Fiquei constrangida pela farmácia ao ouvir aquilo da boca daquele senhor. Mais que constrangida, fiquei triste em saber que palavras que carregam um sentido tão nobre, como gari, que representa o que representa como eu disse acima, e idoso, ou até mesmo velho, remeta a algo ruim. Pelo contrário, se temos que criar expressões que valorizem essas pessoas que citei como poucos exemplos, que seja algo composto por, no mínimo, muitos adjetivos positivos, pois é o que elas representam para toda sociedade.

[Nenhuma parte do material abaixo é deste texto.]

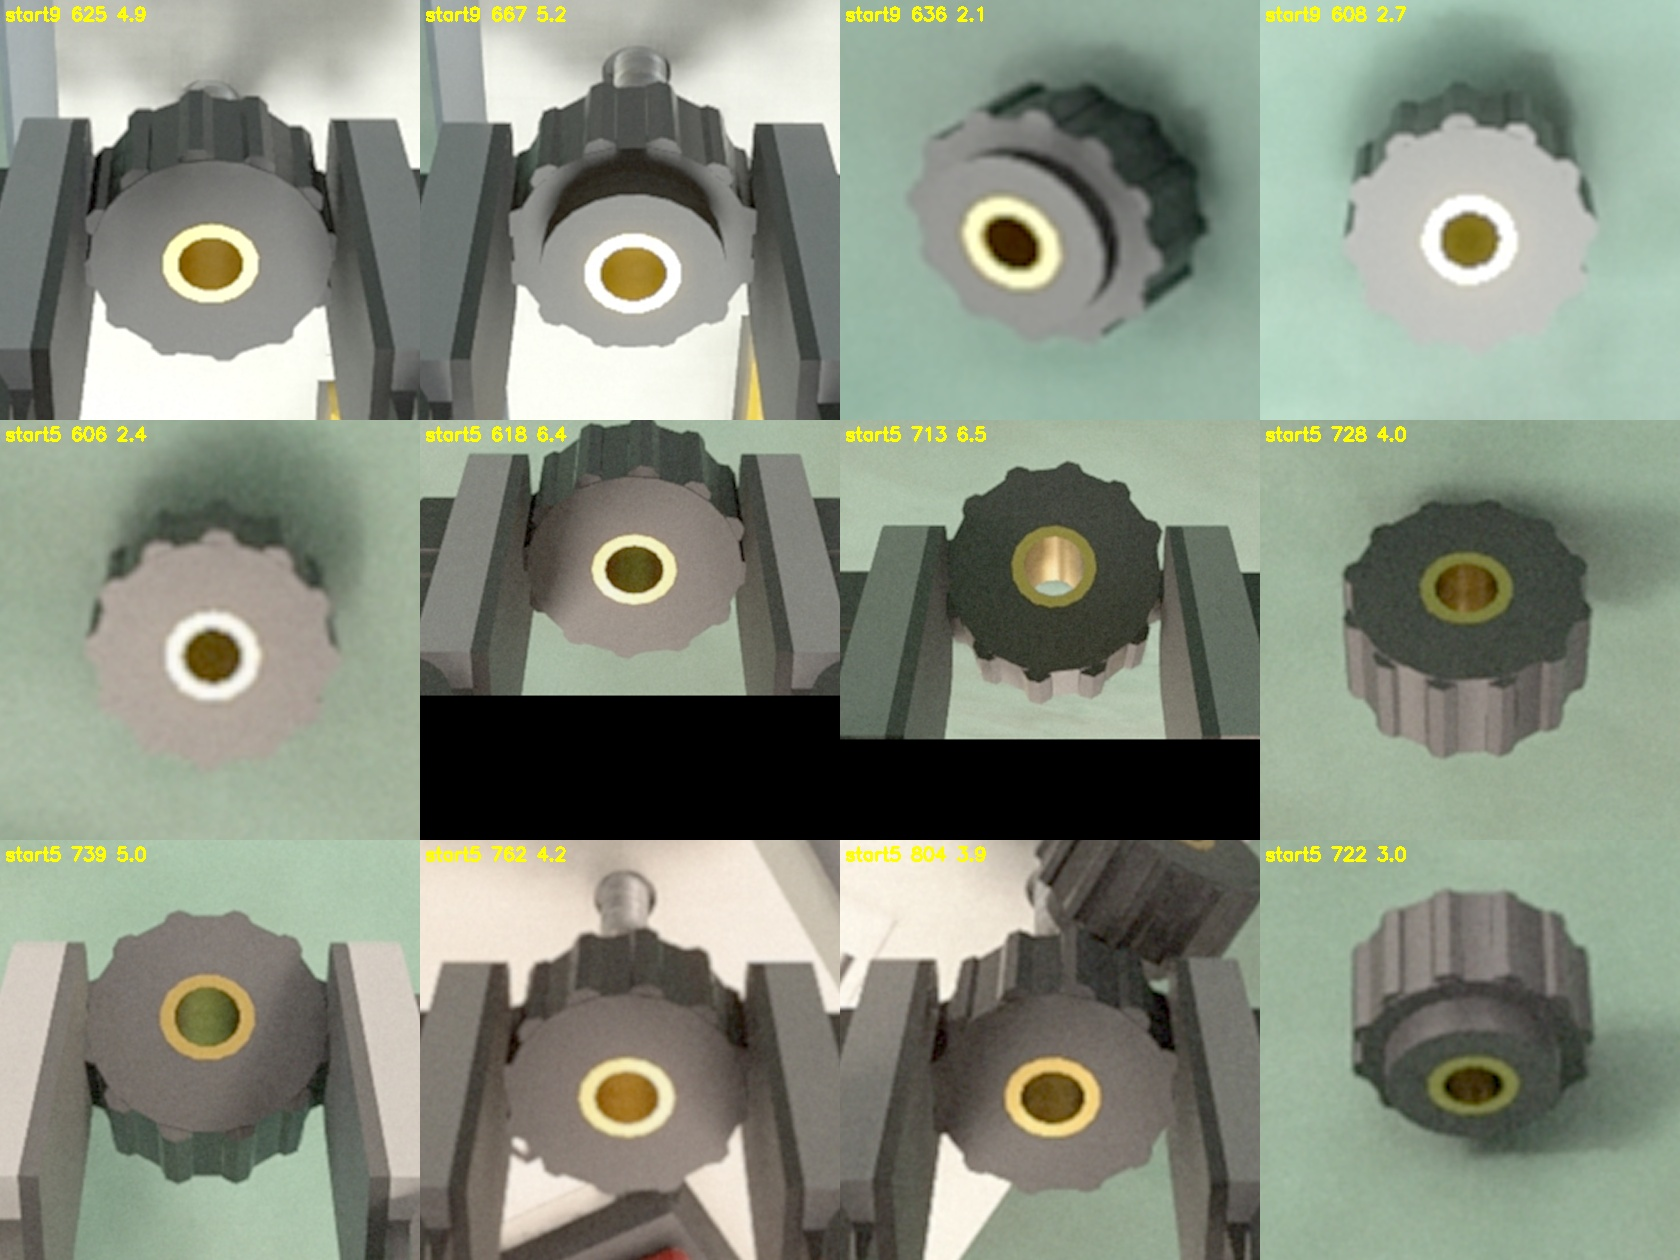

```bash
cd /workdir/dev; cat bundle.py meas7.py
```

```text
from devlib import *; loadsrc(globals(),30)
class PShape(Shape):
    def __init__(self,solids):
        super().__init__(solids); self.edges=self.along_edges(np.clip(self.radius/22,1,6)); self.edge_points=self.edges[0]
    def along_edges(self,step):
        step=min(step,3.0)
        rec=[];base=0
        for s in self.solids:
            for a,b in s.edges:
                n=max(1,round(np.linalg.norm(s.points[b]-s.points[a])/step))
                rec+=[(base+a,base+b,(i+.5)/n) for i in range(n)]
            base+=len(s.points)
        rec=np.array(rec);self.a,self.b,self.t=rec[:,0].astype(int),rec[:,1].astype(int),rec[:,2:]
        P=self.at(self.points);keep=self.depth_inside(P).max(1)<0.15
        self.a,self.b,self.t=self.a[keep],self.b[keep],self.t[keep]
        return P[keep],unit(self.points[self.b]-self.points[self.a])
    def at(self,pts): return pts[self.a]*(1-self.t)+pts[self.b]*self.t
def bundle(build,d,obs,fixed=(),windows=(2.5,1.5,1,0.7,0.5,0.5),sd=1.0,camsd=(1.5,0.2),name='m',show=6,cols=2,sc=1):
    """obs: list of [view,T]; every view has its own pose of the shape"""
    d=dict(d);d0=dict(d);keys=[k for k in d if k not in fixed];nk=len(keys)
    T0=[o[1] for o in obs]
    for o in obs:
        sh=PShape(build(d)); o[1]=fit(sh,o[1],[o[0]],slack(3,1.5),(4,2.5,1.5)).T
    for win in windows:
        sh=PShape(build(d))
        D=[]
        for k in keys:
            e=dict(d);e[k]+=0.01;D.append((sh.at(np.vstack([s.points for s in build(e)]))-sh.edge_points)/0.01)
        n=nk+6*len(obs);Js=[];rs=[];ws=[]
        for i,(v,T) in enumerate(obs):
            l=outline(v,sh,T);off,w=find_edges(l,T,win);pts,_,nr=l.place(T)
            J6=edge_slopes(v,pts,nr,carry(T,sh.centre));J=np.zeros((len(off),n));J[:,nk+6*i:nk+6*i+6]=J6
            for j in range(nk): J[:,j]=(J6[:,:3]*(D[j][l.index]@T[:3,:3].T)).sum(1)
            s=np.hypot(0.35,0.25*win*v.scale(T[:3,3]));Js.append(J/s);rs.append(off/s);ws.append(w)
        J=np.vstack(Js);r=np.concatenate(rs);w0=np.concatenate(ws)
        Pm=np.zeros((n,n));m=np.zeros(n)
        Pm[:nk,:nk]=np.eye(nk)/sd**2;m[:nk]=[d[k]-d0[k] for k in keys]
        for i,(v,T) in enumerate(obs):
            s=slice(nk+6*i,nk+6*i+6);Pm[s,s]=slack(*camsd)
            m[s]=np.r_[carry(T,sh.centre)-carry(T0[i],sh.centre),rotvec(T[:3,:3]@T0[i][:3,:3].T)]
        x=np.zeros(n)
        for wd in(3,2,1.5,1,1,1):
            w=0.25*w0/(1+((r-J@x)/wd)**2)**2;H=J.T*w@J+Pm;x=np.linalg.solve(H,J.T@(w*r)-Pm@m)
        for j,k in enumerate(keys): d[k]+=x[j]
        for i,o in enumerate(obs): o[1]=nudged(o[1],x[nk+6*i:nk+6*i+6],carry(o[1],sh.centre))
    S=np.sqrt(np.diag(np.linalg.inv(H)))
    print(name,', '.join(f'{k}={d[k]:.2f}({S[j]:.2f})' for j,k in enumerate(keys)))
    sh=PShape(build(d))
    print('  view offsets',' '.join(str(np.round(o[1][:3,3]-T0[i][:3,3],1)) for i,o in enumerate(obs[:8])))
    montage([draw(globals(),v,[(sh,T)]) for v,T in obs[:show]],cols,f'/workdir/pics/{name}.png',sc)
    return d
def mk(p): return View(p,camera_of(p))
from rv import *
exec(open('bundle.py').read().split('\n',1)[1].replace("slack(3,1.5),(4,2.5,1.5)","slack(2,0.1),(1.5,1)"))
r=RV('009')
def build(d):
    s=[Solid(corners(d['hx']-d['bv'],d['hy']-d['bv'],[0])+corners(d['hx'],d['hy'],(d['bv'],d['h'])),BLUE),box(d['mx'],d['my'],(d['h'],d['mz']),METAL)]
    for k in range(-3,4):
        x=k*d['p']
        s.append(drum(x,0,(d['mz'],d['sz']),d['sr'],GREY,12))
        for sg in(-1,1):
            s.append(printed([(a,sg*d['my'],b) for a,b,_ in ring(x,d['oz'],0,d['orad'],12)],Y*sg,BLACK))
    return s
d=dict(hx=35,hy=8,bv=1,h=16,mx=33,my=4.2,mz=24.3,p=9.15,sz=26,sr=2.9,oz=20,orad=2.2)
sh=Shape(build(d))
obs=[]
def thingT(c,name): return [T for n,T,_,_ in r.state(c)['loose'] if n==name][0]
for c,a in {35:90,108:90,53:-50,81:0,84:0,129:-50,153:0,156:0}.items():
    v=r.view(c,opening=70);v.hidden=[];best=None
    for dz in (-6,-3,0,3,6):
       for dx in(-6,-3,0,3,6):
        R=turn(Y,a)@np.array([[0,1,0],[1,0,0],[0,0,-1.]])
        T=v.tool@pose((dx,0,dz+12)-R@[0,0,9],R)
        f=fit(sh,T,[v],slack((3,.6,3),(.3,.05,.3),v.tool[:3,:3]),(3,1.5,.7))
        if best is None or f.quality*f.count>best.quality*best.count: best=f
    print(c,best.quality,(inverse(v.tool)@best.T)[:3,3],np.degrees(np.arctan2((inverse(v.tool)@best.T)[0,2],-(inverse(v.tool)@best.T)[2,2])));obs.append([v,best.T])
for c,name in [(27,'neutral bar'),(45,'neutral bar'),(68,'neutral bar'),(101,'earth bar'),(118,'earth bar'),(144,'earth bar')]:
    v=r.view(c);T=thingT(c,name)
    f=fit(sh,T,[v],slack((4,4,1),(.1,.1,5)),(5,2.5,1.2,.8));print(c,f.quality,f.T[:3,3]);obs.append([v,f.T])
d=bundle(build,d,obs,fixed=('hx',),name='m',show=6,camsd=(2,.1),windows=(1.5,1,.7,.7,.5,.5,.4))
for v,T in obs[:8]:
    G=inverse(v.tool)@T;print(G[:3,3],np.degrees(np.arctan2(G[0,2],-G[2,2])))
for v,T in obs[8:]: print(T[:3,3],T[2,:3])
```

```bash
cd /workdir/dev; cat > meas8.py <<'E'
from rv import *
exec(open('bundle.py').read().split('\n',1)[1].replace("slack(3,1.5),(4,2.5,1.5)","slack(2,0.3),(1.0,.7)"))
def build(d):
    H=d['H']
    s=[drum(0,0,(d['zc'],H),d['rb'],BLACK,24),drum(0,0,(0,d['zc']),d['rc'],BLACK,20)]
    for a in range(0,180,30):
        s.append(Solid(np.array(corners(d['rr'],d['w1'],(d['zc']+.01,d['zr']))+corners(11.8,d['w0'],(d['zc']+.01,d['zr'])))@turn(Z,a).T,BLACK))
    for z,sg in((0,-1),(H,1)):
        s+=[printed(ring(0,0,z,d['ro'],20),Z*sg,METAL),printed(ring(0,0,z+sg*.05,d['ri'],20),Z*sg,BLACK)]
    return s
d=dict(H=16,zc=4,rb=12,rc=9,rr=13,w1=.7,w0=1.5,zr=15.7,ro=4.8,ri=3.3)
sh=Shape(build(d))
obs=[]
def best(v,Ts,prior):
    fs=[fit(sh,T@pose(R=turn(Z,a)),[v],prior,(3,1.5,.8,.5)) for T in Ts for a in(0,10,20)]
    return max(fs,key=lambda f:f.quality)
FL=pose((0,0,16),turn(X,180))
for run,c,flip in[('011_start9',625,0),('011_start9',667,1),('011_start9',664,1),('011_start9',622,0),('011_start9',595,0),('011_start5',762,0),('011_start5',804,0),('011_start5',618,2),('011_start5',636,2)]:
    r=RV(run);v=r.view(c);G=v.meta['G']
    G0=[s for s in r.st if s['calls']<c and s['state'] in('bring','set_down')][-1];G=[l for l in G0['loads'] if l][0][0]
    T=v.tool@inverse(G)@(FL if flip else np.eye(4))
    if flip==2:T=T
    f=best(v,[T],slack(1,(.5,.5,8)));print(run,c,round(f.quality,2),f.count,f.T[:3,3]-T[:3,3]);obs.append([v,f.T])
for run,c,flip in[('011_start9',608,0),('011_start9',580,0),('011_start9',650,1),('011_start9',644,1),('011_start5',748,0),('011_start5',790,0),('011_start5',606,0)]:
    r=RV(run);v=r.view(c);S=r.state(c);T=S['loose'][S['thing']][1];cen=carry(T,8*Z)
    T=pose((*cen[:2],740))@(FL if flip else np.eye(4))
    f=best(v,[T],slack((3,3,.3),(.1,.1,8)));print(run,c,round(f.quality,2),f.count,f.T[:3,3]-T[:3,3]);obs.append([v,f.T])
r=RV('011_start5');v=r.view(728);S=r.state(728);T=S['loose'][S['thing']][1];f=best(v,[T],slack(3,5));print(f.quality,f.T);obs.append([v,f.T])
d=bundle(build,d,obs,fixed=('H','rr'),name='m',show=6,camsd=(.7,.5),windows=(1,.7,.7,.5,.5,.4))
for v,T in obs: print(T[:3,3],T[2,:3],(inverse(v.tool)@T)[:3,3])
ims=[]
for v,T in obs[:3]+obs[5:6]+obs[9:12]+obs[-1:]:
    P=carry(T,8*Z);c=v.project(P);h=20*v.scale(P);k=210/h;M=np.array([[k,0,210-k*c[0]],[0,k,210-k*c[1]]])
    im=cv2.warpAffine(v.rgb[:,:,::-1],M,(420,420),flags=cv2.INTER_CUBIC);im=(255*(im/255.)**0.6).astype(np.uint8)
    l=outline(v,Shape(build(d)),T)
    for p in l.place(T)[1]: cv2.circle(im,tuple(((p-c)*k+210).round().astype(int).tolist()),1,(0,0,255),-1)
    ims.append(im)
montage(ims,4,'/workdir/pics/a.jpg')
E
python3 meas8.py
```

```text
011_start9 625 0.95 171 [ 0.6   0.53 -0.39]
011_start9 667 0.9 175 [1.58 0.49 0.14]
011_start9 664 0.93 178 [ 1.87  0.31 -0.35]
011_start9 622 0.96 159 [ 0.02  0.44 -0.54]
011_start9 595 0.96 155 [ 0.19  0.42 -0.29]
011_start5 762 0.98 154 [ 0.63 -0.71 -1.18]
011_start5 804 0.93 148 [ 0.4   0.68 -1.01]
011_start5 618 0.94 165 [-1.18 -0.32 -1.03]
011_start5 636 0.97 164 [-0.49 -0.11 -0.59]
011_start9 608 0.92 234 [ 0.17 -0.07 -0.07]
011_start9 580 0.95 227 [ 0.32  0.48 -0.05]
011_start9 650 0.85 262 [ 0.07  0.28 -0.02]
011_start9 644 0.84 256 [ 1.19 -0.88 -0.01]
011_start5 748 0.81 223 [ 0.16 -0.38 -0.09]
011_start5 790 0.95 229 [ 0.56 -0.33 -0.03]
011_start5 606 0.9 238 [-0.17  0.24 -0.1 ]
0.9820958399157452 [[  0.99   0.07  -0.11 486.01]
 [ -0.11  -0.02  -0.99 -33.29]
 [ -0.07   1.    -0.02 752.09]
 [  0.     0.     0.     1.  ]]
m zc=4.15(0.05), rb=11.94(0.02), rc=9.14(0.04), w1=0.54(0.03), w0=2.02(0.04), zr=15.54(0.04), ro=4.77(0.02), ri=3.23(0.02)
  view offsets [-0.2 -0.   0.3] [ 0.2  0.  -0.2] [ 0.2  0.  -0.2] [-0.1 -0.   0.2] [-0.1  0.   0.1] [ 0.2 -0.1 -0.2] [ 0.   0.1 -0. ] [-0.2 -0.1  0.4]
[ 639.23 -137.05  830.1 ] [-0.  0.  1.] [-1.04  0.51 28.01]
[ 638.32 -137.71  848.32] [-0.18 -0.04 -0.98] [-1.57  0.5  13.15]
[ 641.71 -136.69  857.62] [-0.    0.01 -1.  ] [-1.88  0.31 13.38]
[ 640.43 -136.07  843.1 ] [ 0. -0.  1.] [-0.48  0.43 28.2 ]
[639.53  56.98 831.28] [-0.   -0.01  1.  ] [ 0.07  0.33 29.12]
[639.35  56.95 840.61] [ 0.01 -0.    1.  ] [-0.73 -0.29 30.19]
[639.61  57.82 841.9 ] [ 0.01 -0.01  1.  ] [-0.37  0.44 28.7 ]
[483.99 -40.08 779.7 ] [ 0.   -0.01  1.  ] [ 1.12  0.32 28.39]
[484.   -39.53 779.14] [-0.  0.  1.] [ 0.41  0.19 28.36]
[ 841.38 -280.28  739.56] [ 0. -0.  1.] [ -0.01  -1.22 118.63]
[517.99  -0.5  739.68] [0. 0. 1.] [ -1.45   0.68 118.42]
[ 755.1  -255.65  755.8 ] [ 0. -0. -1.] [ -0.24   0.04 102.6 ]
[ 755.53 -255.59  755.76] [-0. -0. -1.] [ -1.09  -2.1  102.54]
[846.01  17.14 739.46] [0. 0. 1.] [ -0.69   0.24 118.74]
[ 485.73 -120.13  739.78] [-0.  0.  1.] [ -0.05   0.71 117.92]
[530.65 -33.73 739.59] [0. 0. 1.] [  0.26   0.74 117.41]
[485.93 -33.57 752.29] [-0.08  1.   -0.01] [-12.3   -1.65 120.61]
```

Acredito que essas interferências na semântica das palavras contribuem apenas para inflamar o infeliz sentido negativo que algumas pessoas insistem em dar a elas. E o pior de tudo é que esse amenizar afeta diretamente quem supostamente deveria ajudar. Isso as ofende, principalmente quando seu “problema”, seja ele por profissão, idade, peso, raça ou seja lá o que for, é visto como algo negativo. E não é.

Um comentário:

  1. CONCORDO PLENAMENTE... TAMBÉM ACHO QUE ALGUMAS PALAVRAS E AÇÕES DA SOCIEDADE ATUAL TENTAM "MAQUIAR" PRECONCEITOS... UMA FORMA UM POUCO MAIS DISFARÇADA DE DIZER QUE VOCÊ É DIFERENTE... ACHO QUE O MESMO SE APLICA AOS "PORTADORES DE NECESSIDADES ESPECIAIS" OU AOS QUE PERTENCEM À ALGUMA "MINORIA ÉTNICA"... ENFIM, TRABALHANDO COM ATENDIMENTO AO PÚBLICO, PRECISEI ME HABITUAR A UMA SÉRIE DE TÍTULOS PRA TRATAR AS DESIGUALDADES DAS PESSOAS, QUE MUITAS VEZES, NEM AS PRÓPRIAS PESSOAS SABEM QUE OS TAIS TÍTULOS SE REFEREM À ELAS... ACHO QUE O OBJETIVO DA SOCIEDADE ORGANIZADA DEVIA SER INCLUIR AS PESSOAS E FAZER COM QUE TODOS SEJAM IGUAIS INDEPENDENTE DAS CLASSES SOCIAIS, IDADE, OPÇÃO RELIGIOSA, RAÇAS E ETC... ROTULAR AS PESSOAS AFASTA ESSA IDÉIA DE INCLUSÃO SOCIAL.